El Preceptor, o sea, Las Ventajas de la Educación Particular, Jacob Michael Reinghold Lenz

[Der Hofmeister oder Vortheile der Privatunterrichtung\. Drama en cinco actos del escritor alemán Jacob Michael Reinghold Lenz (1751-1792), estrenado como anónimo en 1774. En la casa del comandante Berg entra un preceptor, Lauffer, al que se pide mucho pero se paga poco.

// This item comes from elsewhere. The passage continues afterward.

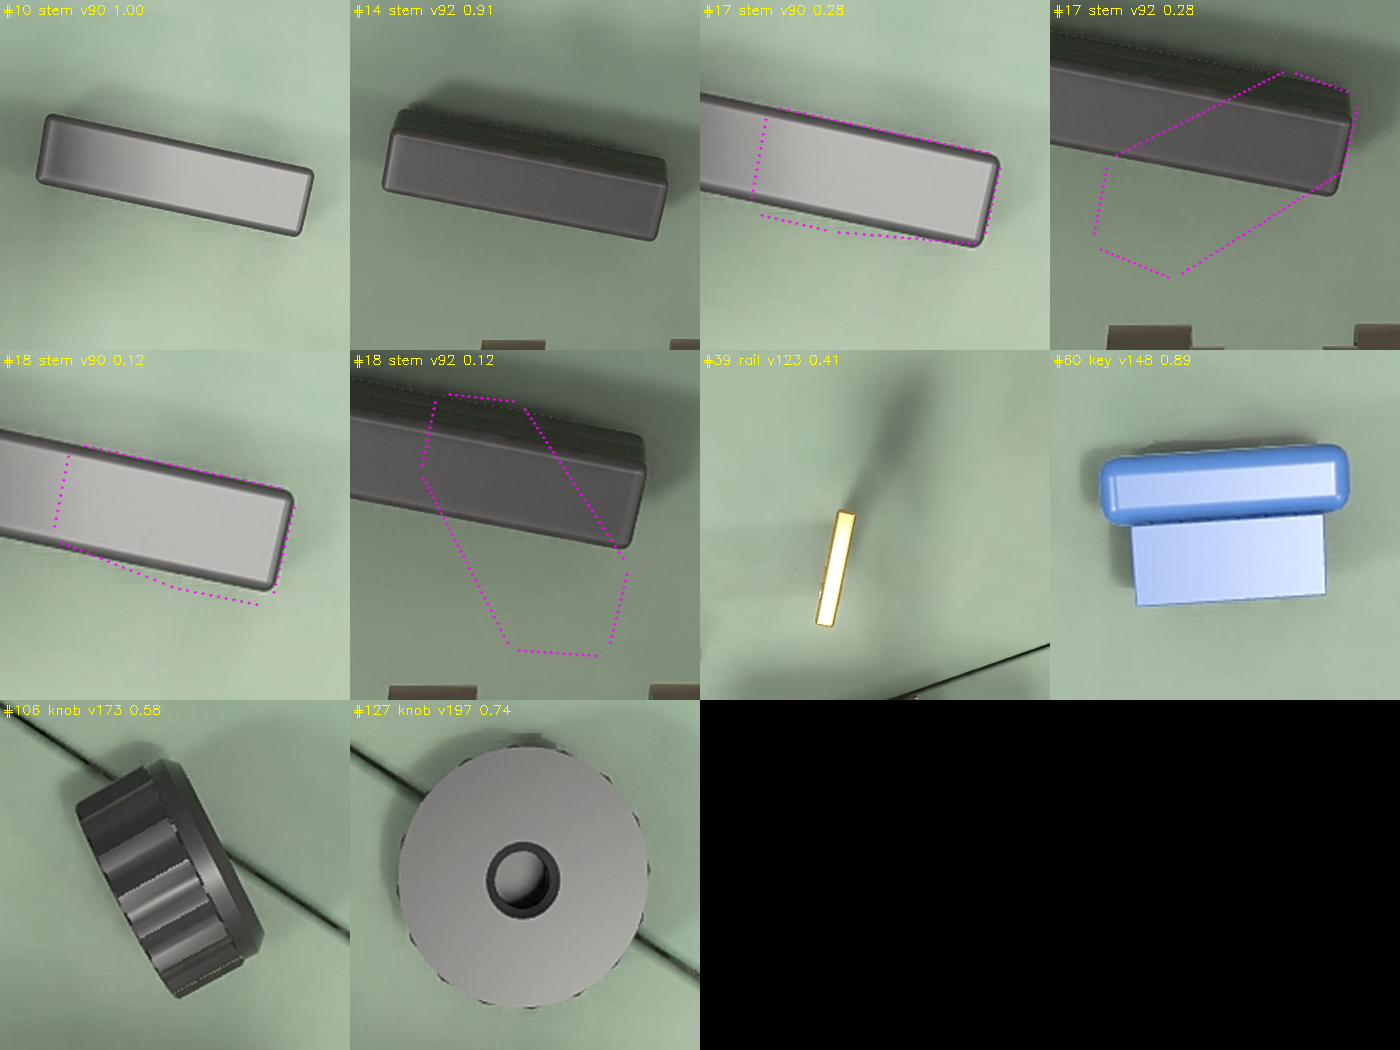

El comandante tiene un hijo, Leopol­do, indolente y perezoso, y una hija, Agustina, su predilecta, inteligente y llena de iniciativa. Anteriormente se había ena­morado de su primo Fritz, y ahora cede al amor del preceptor, el cual, expulsado de la casa, se refugia en la del maestro Wen­ceslao, moralista y filósofo que representa el ideal de la educación de Estado. Después del escándalo, también Agustina huye de su casa para dar a luz un niño; luego, presa de los remordimientos por haber abando­nado su casa, se arroja a un estanque, donde por casualidad la salva su padre, que iba desesperadamente en busca suya.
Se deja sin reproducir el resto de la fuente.